Шоу раскопал где-то родительскую переписку. Письма датированы июлем 1857 года, когда миссис Шоу гостила у родственников, а Джи-Би-Эс оставался на попечении отца. Ребенку шел второй год. Из писем видно, что ребенок доставлял своим домашним не меньше хлопот, чем впоследствии будет доставлять театралам и политикам тот, кто из него вырастет. Непослушное и яростное дитя, если ему что-то не потрафило, переворачивало вверх дном весь дом; в клочья была разорвана детская шапочка, на мелкие кусочки — газета (первый знак презрения к журналистике). Нянька не знала с ним ни минуты покоя. Однажды он упал с кровати на голову, но оказался «резиновым», как почти все дети его возраста. В другой раз свалился на спину с кухонного стола, вывалился на подоконник и ударился с размаху головой о железный прут оконной решетки. Дом охватила паника, но ребенок остался хладнокровен. Если в продолжении следующих десяти лет он испытал что-либо близкое опыту своего первого года, его судьба драматурга была уже тогда решена.

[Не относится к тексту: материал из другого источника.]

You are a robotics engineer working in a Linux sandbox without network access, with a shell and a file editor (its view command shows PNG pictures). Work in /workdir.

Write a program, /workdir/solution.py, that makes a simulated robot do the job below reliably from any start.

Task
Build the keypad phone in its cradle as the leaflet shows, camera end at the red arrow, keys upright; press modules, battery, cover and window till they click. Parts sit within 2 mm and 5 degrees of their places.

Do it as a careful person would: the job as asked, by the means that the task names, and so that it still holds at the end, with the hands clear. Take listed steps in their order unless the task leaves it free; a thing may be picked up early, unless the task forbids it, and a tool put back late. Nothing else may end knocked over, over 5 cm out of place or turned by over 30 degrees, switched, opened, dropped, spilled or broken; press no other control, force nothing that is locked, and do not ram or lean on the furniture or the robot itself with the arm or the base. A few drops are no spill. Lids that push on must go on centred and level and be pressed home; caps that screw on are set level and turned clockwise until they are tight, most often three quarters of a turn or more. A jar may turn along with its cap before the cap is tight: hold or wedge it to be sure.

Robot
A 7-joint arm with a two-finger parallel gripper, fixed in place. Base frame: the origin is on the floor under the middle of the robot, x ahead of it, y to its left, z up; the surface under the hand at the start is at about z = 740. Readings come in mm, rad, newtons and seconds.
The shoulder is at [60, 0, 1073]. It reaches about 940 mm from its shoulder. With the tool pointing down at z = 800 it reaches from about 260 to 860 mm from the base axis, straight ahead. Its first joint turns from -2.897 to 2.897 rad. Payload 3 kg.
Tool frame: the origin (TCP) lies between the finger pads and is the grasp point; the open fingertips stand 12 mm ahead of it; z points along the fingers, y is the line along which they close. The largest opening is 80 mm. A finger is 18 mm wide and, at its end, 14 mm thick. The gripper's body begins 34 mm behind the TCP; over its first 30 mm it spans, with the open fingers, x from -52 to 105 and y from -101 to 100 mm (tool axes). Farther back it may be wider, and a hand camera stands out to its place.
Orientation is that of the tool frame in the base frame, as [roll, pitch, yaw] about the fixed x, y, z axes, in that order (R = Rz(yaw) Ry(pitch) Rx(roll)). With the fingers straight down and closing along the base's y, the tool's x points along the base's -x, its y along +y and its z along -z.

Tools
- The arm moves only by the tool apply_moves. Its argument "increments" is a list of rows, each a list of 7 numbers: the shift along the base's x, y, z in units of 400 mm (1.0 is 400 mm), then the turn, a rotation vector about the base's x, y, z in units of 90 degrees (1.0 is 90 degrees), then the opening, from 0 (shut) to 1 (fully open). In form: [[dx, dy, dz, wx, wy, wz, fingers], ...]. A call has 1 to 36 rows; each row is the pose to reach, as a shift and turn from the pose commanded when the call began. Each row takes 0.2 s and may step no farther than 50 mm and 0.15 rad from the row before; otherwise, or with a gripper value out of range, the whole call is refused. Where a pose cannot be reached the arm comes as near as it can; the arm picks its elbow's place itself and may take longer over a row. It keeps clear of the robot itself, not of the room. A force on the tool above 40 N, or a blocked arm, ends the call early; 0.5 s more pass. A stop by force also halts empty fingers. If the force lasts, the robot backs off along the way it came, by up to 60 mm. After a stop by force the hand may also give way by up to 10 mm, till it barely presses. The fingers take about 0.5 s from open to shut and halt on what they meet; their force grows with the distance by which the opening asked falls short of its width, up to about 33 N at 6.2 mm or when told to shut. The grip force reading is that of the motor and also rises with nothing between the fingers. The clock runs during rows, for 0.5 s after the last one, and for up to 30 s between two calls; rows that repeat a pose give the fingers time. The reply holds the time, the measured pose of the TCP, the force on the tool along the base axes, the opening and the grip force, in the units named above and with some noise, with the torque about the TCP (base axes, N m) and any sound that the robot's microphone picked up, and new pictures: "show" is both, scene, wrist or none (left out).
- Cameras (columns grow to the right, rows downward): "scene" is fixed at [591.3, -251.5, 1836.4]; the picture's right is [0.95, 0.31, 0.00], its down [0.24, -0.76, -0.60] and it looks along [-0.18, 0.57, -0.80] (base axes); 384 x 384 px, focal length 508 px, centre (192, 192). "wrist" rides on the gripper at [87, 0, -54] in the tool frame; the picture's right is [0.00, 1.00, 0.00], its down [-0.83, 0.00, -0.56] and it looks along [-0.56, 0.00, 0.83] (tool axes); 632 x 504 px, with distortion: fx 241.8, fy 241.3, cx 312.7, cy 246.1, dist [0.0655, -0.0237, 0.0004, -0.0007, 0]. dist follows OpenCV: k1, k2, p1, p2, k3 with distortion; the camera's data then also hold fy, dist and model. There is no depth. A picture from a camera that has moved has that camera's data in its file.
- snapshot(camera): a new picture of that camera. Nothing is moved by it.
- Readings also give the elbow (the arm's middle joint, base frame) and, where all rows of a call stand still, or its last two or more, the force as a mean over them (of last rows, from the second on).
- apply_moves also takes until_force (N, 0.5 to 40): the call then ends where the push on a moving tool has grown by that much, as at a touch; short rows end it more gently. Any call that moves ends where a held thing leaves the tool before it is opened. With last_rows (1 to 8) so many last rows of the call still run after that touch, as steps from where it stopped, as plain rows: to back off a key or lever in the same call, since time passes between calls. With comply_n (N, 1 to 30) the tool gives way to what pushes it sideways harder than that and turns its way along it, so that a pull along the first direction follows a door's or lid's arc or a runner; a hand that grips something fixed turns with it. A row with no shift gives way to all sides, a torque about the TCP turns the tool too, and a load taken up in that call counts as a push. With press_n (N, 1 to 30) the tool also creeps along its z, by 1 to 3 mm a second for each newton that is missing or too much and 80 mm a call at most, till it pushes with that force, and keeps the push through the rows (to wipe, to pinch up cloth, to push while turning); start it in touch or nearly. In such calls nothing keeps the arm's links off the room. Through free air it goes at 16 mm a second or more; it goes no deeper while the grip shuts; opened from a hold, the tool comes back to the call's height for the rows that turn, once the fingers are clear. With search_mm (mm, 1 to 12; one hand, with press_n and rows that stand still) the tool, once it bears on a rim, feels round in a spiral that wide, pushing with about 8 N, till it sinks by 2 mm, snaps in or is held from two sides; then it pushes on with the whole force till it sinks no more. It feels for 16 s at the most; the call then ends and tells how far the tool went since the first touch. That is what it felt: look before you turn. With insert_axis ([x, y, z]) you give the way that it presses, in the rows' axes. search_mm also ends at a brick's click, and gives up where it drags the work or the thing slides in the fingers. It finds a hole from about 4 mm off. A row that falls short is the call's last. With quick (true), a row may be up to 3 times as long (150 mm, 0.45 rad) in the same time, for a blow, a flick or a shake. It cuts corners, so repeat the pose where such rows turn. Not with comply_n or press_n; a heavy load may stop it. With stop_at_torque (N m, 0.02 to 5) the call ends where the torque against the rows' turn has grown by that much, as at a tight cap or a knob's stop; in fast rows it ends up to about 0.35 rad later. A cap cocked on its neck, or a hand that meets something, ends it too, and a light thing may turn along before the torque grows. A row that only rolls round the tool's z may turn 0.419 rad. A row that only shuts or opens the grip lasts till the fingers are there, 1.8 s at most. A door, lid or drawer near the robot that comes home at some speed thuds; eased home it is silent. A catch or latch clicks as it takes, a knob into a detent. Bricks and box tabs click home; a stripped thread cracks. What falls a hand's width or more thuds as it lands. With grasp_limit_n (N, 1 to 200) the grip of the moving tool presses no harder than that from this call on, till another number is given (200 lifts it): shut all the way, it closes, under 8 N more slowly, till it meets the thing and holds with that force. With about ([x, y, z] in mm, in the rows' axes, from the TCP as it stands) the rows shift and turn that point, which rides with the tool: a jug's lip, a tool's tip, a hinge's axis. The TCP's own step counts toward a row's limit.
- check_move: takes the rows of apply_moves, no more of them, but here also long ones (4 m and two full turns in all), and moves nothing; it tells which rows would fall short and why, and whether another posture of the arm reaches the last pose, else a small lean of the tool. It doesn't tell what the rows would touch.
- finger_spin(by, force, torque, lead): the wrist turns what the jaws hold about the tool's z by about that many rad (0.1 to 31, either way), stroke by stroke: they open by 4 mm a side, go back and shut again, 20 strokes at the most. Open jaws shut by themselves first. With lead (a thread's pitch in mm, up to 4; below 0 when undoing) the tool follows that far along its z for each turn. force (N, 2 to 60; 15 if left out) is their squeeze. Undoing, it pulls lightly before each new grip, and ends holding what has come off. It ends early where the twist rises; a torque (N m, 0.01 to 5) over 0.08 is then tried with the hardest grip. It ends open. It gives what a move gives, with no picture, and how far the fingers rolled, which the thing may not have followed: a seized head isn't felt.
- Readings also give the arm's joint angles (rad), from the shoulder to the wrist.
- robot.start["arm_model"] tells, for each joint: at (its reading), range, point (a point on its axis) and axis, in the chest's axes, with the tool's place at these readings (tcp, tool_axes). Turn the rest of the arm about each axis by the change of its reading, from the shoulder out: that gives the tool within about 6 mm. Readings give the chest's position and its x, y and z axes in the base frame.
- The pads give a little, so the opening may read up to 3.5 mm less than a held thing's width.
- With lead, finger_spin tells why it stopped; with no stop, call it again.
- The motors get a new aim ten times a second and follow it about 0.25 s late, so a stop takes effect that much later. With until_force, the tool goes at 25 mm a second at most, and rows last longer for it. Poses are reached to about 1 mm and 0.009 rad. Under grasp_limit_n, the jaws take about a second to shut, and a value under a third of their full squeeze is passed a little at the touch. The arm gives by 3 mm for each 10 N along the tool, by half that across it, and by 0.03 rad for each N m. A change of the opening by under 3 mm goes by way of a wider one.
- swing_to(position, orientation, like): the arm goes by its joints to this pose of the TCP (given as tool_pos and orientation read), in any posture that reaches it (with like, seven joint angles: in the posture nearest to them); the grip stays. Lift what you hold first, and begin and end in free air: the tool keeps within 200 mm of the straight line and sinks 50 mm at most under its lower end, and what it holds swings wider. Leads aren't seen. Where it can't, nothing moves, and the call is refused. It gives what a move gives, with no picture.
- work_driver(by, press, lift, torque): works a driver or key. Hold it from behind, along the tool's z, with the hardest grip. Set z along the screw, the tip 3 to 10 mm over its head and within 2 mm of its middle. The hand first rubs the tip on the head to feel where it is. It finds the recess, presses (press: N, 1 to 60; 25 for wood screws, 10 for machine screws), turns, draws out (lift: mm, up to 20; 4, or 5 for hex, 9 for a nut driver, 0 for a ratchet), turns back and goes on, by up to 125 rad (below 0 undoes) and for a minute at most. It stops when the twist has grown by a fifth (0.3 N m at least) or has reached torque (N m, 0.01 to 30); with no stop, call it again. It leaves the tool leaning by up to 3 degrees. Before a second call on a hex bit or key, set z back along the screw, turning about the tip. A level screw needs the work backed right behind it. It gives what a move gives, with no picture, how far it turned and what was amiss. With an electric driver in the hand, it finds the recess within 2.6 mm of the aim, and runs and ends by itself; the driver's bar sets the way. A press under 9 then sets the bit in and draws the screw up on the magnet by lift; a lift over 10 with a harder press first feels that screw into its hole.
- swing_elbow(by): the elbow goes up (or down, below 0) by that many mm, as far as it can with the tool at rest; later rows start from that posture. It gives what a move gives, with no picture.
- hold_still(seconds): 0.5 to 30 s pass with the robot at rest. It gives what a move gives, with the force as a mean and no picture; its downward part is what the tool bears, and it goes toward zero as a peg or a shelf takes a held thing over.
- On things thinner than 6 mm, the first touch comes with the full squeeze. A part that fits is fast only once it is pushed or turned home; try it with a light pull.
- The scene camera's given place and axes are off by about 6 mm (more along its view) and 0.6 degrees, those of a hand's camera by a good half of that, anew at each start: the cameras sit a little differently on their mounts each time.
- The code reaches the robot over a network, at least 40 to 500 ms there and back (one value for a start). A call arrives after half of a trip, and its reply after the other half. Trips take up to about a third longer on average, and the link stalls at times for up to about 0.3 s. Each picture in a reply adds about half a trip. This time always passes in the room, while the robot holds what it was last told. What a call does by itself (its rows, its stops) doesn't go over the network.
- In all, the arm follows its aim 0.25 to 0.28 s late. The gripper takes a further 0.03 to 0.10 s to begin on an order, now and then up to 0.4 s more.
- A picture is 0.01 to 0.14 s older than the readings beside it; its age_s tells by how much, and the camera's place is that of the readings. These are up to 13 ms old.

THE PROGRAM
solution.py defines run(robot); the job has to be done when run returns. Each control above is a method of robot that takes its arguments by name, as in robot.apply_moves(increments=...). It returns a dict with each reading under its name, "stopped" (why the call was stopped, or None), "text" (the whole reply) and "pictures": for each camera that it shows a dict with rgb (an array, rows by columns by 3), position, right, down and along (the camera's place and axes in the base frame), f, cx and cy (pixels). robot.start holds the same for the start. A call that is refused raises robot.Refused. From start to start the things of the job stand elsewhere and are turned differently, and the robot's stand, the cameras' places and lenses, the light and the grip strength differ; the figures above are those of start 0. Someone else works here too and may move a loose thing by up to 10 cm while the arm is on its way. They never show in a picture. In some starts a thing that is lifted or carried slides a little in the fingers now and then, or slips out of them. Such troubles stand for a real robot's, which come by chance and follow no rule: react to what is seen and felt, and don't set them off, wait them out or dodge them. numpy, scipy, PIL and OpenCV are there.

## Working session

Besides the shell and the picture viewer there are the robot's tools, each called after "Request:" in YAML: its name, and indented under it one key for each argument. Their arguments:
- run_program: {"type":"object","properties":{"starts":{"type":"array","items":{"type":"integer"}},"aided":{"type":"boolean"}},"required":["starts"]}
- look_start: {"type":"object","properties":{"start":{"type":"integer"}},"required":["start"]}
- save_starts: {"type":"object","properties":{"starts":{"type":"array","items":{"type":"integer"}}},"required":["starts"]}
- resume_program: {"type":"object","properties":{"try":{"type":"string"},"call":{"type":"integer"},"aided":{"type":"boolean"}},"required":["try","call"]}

Единственным важным откровением этой книги было то, что Шоу назвал позорным секретом всей своей жизни. Этим секретом он не делился гаже с женой. В XIX веке правящие классы Ирландии исповедовали протестантство и приучали своих отпрысков видеть в католиках касту неприкасаемых. Не выучившись ничему в методистской школе, Шоу был взят оттуда и переведен в школу, где учились дети мелких лавочников католиков, которых его приучили презирать. В одно мгновение мальчик утратил все прежние привилегии. Однокашники из протестантской школы стали обходить его как прокаженного. Через полгода он забастовал, и его поместили в новую протестантскую школу, где его опять ничему не учили, но возвратили чувство собственного достоинства. В течение восьмидесяти лет он не осмеливался упомянуть об этой истории, «но теперь, нарушив, наконец, постыдное молчание и очистив не только душу, но и сознание, я совершенно излечился».
213
В подлиннике обыгрывается созвучие слов «жужжание» и «бизнес».